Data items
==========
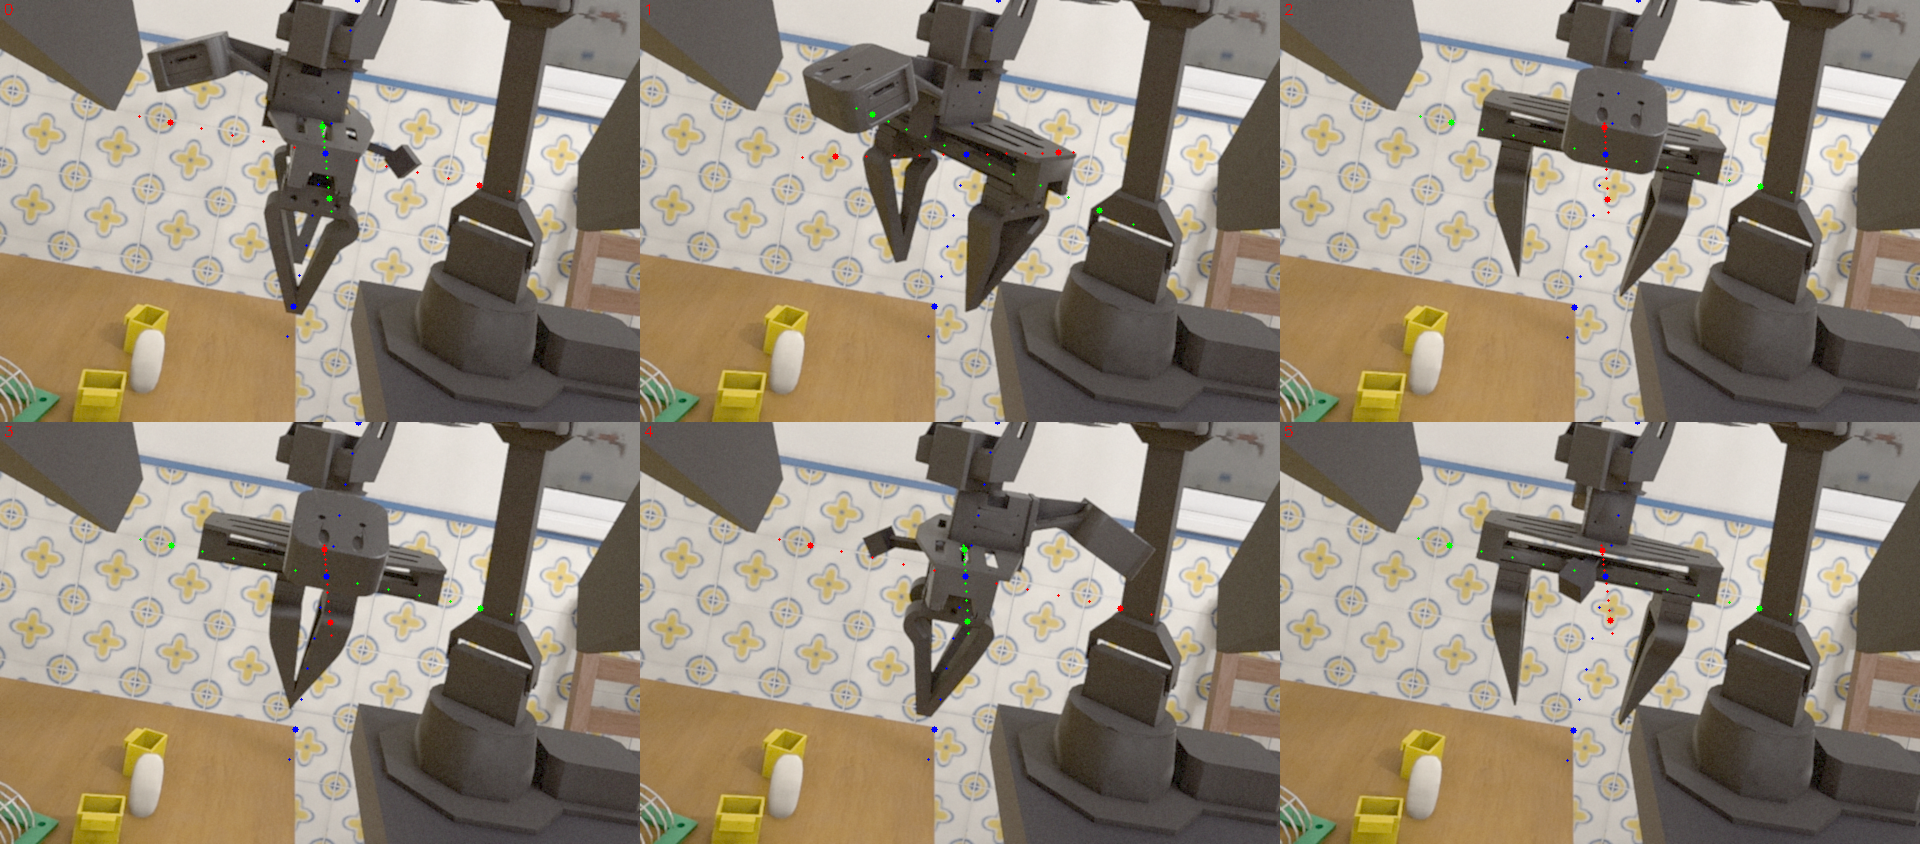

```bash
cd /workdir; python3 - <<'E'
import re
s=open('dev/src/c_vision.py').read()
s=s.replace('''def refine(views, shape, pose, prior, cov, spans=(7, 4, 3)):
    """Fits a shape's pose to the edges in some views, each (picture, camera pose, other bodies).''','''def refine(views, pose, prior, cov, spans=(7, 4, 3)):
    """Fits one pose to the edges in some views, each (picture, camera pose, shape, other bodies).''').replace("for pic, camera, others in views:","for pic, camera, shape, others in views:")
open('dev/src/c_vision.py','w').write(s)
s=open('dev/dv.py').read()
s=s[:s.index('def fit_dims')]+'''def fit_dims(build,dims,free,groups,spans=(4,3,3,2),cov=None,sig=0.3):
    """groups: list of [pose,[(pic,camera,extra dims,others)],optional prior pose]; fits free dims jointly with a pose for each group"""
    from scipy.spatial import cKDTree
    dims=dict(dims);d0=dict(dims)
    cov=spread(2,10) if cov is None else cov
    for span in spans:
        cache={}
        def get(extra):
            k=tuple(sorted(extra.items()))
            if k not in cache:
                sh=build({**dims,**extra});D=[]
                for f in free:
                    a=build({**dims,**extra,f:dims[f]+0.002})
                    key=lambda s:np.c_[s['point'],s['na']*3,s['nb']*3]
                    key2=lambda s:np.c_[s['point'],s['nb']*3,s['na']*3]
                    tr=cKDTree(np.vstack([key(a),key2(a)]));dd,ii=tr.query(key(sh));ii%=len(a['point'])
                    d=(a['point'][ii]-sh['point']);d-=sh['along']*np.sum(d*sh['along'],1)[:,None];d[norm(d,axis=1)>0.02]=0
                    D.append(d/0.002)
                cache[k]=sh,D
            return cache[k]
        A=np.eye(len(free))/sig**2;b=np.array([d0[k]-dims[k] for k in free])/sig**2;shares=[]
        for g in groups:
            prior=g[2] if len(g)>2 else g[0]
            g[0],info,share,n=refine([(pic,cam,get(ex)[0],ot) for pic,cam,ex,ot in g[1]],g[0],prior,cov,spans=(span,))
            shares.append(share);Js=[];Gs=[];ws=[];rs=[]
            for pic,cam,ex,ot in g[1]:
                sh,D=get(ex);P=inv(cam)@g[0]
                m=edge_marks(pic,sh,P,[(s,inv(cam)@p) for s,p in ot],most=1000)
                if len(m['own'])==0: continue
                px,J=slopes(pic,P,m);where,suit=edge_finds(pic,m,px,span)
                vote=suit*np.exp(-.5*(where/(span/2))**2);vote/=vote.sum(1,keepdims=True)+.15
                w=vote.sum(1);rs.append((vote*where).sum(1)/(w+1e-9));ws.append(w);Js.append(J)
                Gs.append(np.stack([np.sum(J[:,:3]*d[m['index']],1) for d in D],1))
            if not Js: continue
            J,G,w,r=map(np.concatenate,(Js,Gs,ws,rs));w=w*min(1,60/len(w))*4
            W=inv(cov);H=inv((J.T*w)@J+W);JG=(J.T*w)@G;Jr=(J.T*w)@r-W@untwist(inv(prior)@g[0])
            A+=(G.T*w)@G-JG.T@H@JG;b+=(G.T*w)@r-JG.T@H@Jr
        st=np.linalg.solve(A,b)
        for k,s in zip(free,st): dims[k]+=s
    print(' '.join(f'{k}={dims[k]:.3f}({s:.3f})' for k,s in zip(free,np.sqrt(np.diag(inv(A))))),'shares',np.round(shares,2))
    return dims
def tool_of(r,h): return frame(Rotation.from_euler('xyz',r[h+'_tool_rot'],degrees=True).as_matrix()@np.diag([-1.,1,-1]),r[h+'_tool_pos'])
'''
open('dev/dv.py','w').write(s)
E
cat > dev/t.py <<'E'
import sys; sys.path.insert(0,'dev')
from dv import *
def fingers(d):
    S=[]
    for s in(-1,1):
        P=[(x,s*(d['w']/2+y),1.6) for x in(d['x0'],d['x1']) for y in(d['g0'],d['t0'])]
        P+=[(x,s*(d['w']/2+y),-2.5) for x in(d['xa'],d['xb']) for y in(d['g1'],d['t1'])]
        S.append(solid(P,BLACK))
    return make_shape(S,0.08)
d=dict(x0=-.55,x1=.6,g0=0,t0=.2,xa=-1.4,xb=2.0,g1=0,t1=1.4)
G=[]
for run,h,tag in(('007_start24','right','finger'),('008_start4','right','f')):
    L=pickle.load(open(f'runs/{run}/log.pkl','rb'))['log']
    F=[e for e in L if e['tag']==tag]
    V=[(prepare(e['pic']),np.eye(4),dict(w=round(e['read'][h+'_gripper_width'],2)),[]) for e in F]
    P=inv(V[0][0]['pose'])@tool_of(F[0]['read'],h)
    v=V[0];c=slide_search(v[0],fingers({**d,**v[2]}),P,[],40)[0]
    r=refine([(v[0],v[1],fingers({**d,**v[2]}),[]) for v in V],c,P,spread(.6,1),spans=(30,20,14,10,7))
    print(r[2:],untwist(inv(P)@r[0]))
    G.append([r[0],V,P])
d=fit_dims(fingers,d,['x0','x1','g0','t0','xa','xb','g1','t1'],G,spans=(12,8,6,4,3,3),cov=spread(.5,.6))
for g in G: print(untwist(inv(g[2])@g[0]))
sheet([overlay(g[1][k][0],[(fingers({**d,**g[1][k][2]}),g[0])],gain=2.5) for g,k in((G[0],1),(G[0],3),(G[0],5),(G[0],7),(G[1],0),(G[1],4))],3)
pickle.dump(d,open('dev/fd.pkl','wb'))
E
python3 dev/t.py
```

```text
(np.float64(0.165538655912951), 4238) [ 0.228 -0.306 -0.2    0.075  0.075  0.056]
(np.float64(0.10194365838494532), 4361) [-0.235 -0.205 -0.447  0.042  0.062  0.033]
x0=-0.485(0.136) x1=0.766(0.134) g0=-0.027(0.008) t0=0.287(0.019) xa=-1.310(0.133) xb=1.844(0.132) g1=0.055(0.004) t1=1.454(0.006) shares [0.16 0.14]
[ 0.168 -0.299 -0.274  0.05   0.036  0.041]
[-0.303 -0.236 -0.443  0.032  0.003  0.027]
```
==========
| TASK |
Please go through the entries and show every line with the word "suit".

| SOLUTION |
                px,J=slopes(pic,P,m);where,suit=edge_finds(pic,m,px,span)
                vote=suit*np.exp(-.5*(where/(span/2))**2);vote/=vote.sum(1,keepdims=True)+.15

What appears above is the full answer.